Monday, November 05, 2012

Déjà vu in Florida – The voting mess has already begun



This was not only predictable, but predicted. Some highlights from a Huffington Post report:
Once again, Florida and its problems at the polls are at the center of an election.

Early voting is supposed to make it easier for people to carry out their constitutional right. Tuesdays are notoriously inconvenient to take off work, so many states have given voters the option of turning out on weekends or other weekdays in the run-up to Election Day.

But in Florida this year, it has been a nightmare for voters, who have faced record wait times, long lines in the sun and a Republican governor, Rick Scott, who has refused to budge and extend early voting hours. [....]

In Miami-Dade on Saturday, people who had gotten in line by 7:00 p.m. were allowed to vote; the last person wasn't checked in until 1 a.m., meaning it took some individuals six hours to cast a ballot.

"We're looking at an election meltdown that is eerily similar to 2000, minus the hanging chads," said Dan Smith, a political science professor at the University of Florida.

Miami-Dade attempted to deal with the problem on Sunday by allowing voters to cast absentee ballots in person between 1:00 and 5:00 p.m. However, after just two hours, the Miami-Dade elections department shut down the location after too many people showed up. People outside the locked doors were reportedly screaming, "We want to vote!"

"They didn't have the infrastructure,"filmmaker Lucas Leyva, who was among those turned away, told The Huffington Post's Janie Campbell. "We read the press release and everything that went out this morning, promising we'd be able to get absentee ballots and vote. We got here and there was a line of hundreds of people all being told the same thing, that that wasn't true anymore. You could drop off [a ballot], but they could not issue one."

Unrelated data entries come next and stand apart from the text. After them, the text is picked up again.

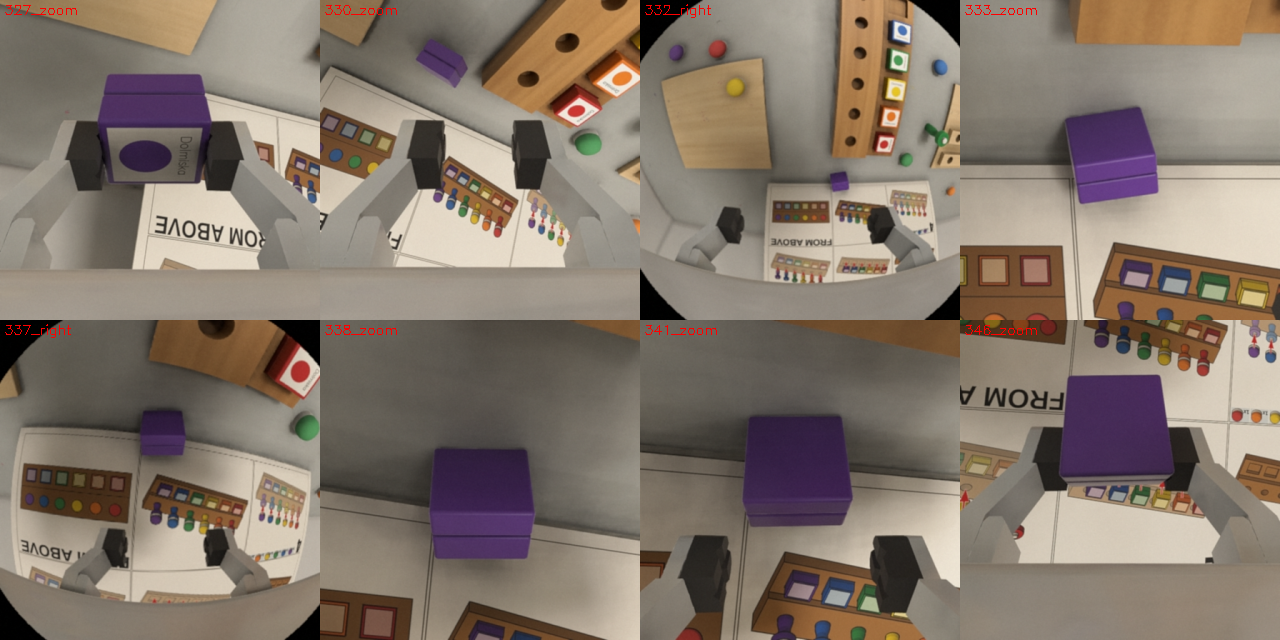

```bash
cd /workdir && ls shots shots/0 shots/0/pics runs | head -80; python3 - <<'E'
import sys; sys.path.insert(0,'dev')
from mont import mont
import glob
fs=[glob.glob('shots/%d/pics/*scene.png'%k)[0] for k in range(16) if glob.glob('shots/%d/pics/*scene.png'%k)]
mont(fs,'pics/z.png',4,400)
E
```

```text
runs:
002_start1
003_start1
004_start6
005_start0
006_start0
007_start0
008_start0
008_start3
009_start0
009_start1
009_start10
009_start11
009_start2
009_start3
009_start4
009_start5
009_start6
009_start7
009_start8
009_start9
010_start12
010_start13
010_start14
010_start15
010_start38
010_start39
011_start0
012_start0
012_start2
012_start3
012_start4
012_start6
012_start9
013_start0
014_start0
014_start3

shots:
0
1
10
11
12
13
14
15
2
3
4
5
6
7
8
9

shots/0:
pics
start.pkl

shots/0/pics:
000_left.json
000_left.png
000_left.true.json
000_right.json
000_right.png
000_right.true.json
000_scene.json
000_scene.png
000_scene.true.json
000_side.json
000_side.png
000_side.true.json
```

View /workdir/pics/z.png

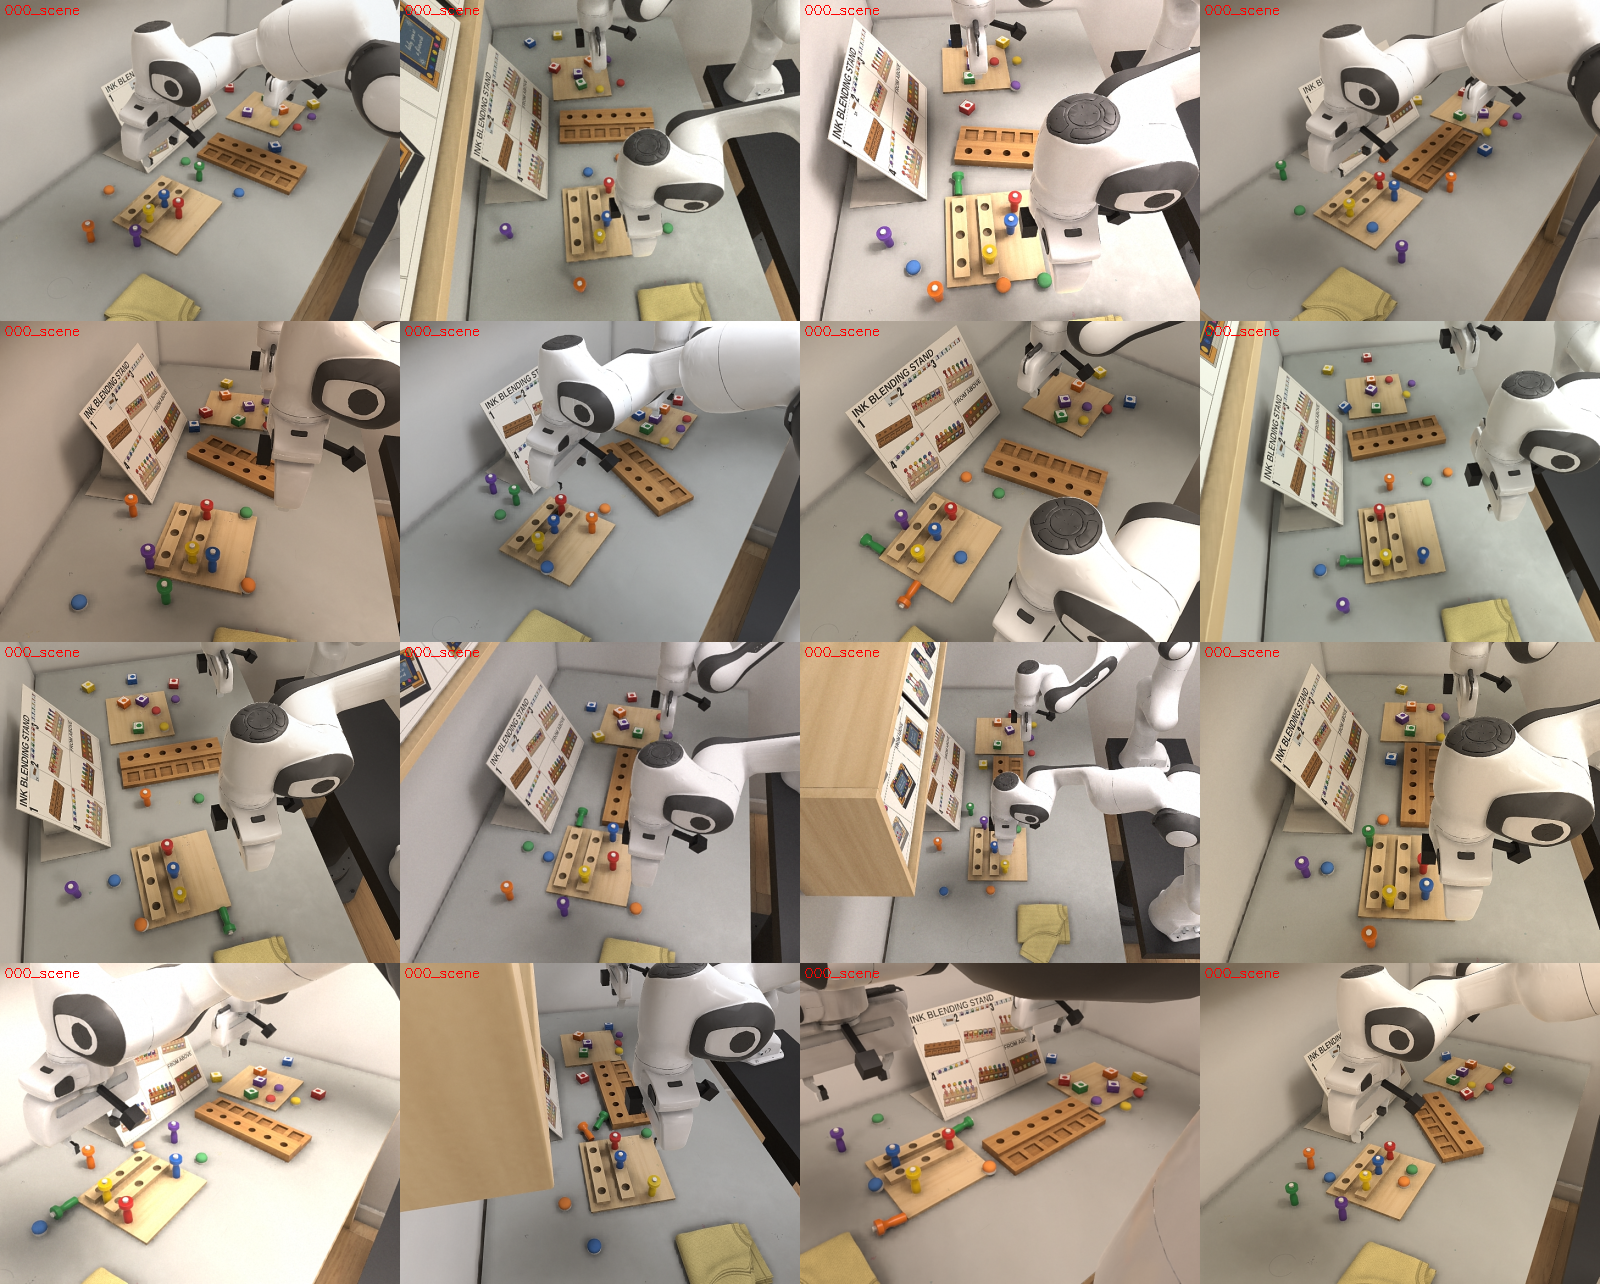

And if getting turned away from the polls weren't enough of an indignity, some of those 180 people ended up getting their cars towed from the parking lot across the street, according to a Miami Herald reporter.
It's important to recognize that this situation is neither accidental nor the result of simple incompetence, though incompetence and ordinary dysfunction no doubt play some role. It's the consequence of measures taken deliberately by Florida Republicans to suppress voter turnout in this election—in ways designed to disproportionately impede Democratic voters, even if they may also affect some Republican voters in the process.
A major reason there are so many problems at the polls is that last year, Florida's GOP-controlled legislature shortened the number of early voting days from 14 to eight, meaning all early voters are trying to cast their ballots in a shorter window. Previously, Floridians were allowed to vote on the Sunday before Election Day -- a day that typically had high traffic.
For anyone who might feel uncertain about the shamelessly partisan motivation for that last measure, Mark Kleiman asks the obvious question: "Can anyone offer a single serious argument why early voting shouldn’t be available the Sunday before election day? No, I didn’t think so. " Now let's get back to the HuffPo report:
But losing that final Sunday isn't the only problem. Smith said that he and Dartmouth professor Michael Herron found that in 2008, voters 65 or older were much more likely to cast ballots in the first five days of early voting than members of other age groups, alleviating some of the pressure at the polls in the remaining days. Those extra days, however, are gone this year, leading to a compression that the system has been unable to handle.

Scott has refused to extend early voting hours, essentially arguing that there is no problem, despite calls from Democrats, independent groups and even a Republican elections supervisor. He is arguing that he can extend early voting hours only when there is a true emergency -- like a natural disaster -- that warrants it. [....]

As Florida Democrats have pointed out, the state's previous two Republican governors -- Jeb Bush and Crist -- both extended the hours. A spokesman for Bush didn't return a request for comment.
It remains to be seen how things work out on Tuesday.

As we all know, the multi-pronged Republican efforts to discourage, intimidate, and disenfranchise Democratic-leaning voters (a campaign that Timothy Noah correctly described as a political obscenity) have been very wide-ranging, not something restricted to Florida. And we still haven't gotten around to actually counting the votes (or trying to).  If the voting results on November 6 turn out to be close or ambiguous in a few crucial states like Florida, Ohio, and/or a few others, we can expect to see armies of lawyers unleashed in prolonged litigation ... along with the danger that the presidential election will, once again, be decided by a blatantly partisan Supreme Court. Let's hope that doesn't happen.